This text deals with different concepts related with shares. Firstly, it explains that shares, which are also called equities or stocks, give the owner the right to have a share in the company’s dividend and a vote in the annual general meeting (AGM) that varies depending on the size of the investor’s holding. Secondly, the assets of the company are constituted by the available cash the company has, such as land or buildings, and the amount of raw materials and work-in-hand less its liabilities to creditors (borrowings or payments).

Also, the great majority of shares have a nominal value that symbolize the asset value of the company, which means that shares can be sold at a different price from its nominal value, showing the potential income of the business. There are also some non-voting shares represented with the suffix “A” that have the same advantages of other shares except from the right to vote and that consist of providing the control of the business to the family that has started the company.

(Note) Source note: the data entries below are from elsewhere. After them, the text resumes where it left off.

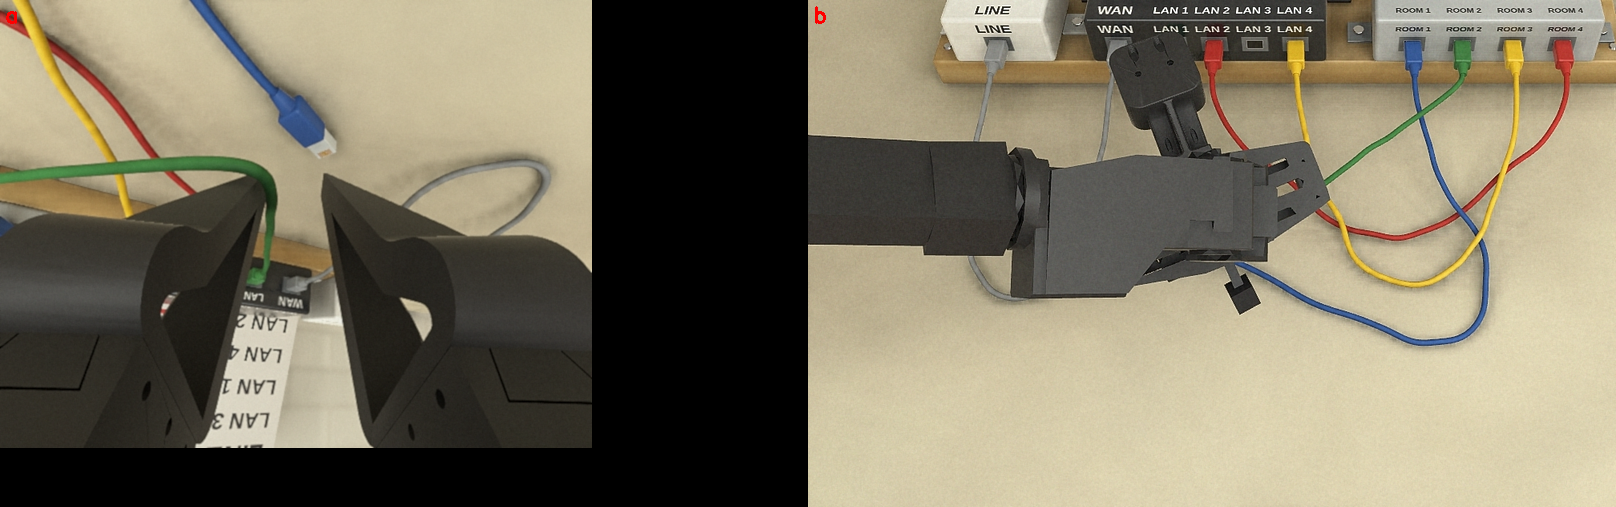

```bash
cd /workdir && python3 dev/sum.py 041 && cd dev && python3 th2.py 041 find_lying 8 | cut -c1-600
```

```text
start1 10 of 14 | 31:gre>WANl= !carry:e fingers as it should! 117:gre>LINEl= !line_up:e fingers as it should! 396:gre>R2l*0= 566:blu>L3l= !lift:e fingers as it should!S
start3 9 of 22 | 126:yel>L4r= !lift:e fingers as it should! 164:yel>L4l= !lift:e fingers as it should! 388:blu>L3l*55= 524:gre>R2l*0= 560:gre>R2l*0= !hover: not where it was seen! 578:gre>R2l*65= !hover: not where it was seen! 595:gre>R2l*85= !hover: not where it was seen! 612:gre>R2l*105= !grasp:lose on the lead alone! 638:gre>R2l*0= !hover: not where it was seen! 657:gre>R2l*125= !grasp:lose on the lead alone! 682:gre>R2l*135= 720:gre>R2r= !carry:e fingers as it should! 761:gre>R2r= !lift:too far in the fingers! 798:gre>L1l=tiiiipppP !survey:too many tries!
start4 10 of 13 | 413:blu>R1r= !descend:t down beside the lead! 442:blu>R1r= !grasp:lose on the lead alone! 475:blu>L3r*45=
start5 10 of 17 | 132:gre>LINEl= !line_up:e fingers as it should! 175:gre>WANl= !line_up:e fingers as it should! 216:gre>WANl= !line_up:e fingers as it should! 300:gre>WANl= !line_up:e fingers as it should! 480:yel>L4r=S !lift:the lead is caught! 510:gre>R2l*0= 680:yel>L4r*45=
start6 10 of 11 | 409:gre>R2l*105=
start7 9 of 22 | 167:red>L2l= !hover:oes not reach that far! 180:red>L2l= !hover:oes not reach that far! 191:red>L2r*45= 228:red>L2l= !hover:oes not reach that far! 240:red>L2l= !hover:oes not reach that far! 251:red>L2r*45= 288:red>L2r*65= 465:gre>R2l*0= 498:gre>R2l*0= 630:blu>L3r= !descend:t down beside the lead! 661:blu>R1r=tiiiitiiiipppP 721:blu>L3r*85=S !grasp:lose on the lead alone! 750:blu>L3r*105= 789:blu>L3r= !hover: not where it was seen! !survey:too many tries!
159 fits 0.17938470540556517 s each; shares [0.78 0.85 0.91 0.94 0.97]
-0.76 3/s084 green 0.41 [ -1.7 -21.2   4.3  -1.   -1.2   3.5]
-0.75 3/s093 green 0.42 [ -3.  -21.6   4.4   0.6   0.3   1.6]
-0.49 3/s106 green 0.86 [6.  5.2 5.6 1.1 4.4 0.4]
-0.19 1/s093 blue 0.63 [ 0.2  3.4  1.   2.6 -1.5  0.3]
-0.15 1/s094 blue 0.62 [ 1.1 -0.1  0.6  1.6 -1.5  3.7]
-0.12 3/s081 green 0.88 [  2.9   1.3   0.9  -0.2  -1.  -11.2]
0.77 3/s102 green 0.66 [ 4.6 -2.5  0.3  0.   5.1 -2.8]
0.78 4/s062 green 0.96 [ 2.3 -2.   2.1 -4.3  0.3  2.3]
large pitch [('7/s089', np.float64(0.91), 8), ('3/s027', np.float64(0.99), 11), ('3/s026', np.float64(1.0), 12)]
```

Some of the disadvantages of this type of shares are that they are traded at a lower price and they are becoming old-fashioned.

In addition, the dividend of the business is the part of profit that is paid to shareholders, but the company only gives a part of the profit as a dividend, because the rest is used to finance internal growth of the company and to maintain dividends if the business is in decline. The cover of the dividend is the number of times that a company has paid its net dividend.

The P/E Ratio represents how many years of earning per share (earnings divided by the number of shares) at the current share price would be necessary to pay for the share but not all the profits are paid as dividend so companies hope dividends will rise each year in order to reduce the repayment time of the share price.

Finally, another important concept is the yield, which reflects a net percentage of the current share price and that is different in each country. The yields in each country are lower than the interest in local bonds because bonds are considered to be safer.